De huurprijzen in Nederland zijn dit jaar sterk gestegen, met een gemiddelde toename van 5,4 procent ten opzichte van het voorgaande jaar. Dit is de grootste stijging in ruim dertig jaar sinds 1993, blijkt uit cijfers van het Centraal Bureau voor de Statistiek (CBS).
Deze ontwikkeling raakt vooral huurders in zowel de sociale als de
vrije huursector. In de vier grote steden steeg de huur het hardst in
Rotterdam, terwijl
Amsterdam met een relatief lagere stijging te maken had.
De stijging in de sociale huursector valt het meest op. Woningcorporaties verhoogden de huren met gemiddeld 5,6 procent, terwijl andere verhuurders binnen deze sector een nog hogere stijging van 5,7 procent doorvoerden. Deze stijgingen benaderen de maximale verhoging van 5,8 procent die door de overheid per 1 juli van dit jaar werd ingesteld.

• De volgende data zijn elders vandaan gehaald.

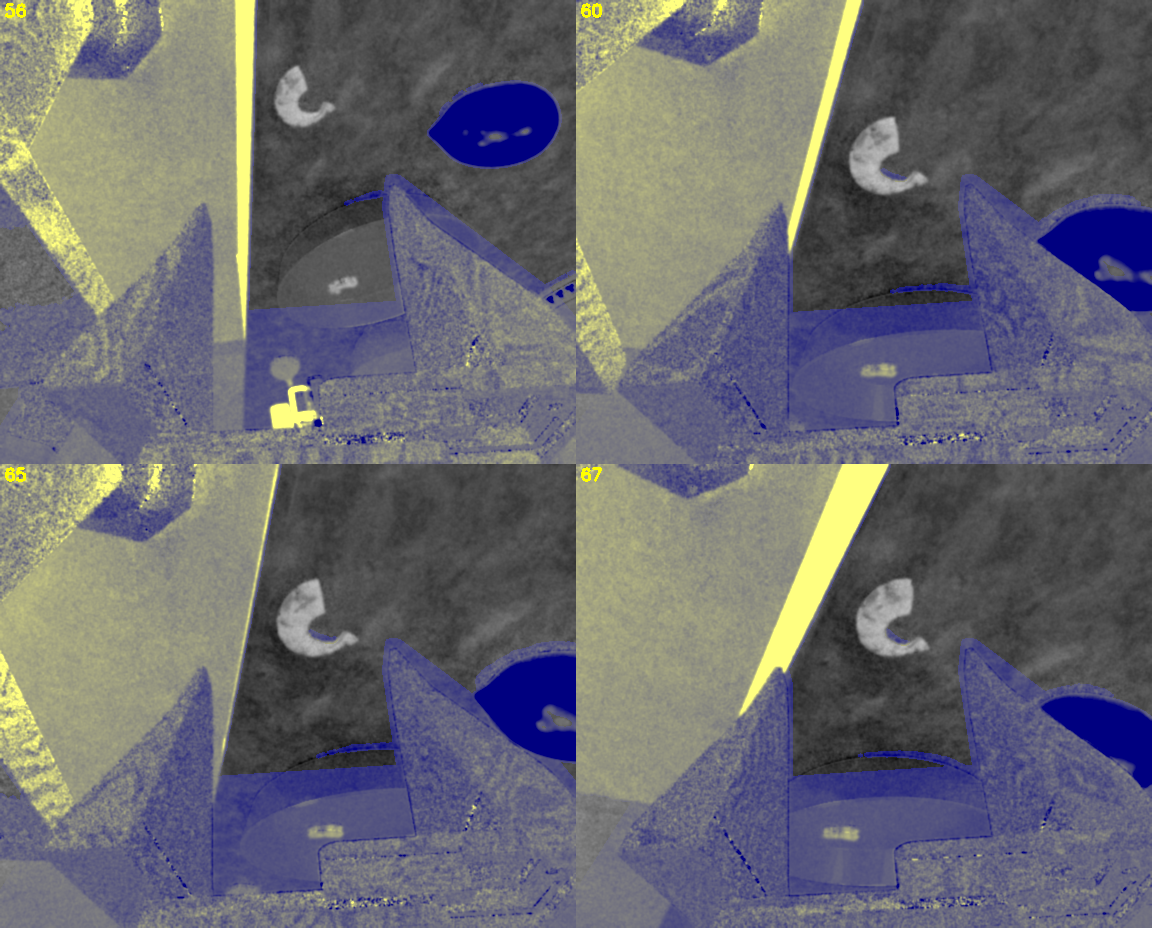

De Woonbond uitte grote zorgen over deze ontwikkeling. Volgens hen kunnen de huren volgend jaar nog verder stijgen, aangezien de huurverhogingen in de sociale sector gekoppeld zijn aan de gemiddelde loonstijging.
Op regionaal niveau stegen de huurprijzen het meest in Rotterdam, waar huurders met een toename van 5,9 procent te maken kregen. Andere grote steden, zoals
Utrecht en
Den Haag, volgden met vergelijkbare stijgingen.
In Amsterdam was de huurverhoging met 5,2 procent de laagste van de vier grootste steden. Dit verschil kan deels worden verklaard door de al hoge huurprijzen in de hoofdstad, waardoor de ruimte voor verdere stijgingen beperkt lijkt.
Opvallend is dat de provincies buiten de Randstad niet achterblijven in deze trend. Zo noteerde Drenthe de grootste stijging van 5,8 procent, gevolgd door Overijssel en Gelderland. Dit duidt erop dat de huren ook in deze regio’s in rap tempo omhooggaan, mede doordat de druk op de woningmarkt landelijk blijft toenemen.
Ook in de vrije huursector stegen de prijzen aanzienlijk, met een gemiddelde van 5 procent. Deze stijging valt binnen de grenzen van de Wet maximering huurprijsverhogingen, die in 2021 werd ingevoerd en recentelijk is verlengd tot 2029. Deze wet legt een bovengrens vast aan de jaarlijkse huurstijgingen, die is gekoppeld aan ofwel de inflatie of de cao-ontwikkelingen, afhankelijk van welke factor lager uitvalt.
Door de wet stegen de huurprijzen in de vrije sector voor zo’n 640.000 huishoudens dit jaar met maximaal 5,5 procent. Dit moet huurders enige bescherming bieden tegen exorbitante verhogingen, hoewel het effect op de lange termijn afhangt van toekomstige economische ontwikkelingen, zoals de loonstijgingen en inflatie.
Met de invoering van de Wet betaalbare huur per juli 2023 zijn er nu bovendien regels van kracht voor huurprijzen in het middensegment, hoewel de effecten daarvan op deze recente cijfers nog niet zichtbaar zijn.
De forse huurstijgingen van dit jaar komen deels voort uit een inhaalslag na jaren van relatief beperkte verhogingen. Volgens Peter Hein van Mulligen, hoofdeconoom bij het CBS, waren eerdere huurverhogingen lager vanwege de coronacrisis, de
hoge inflatie en de stijgende energieprijzen, waardoor verhuurders nu de kans grijpen om achterstallige verhogingen door te voeren.
Voor de komende jaren is de verwachting dat de druk op de huurprijzen zal aanhouden, vooral in de sociale huursector. De koppeling van de huurverhogingen aan de gemiddelde loonontwikkeling kan leiden tot stijgingen van meer dan 6 procent in 2025.
De Woonbond dringt erop aan dat de overheid deze ontwikkelingen nauwgezet in de gaten houdt en waar nodig maatregelen neemt om huurders te beschermen tegen een steeds onbereikbaardere woningmarkt.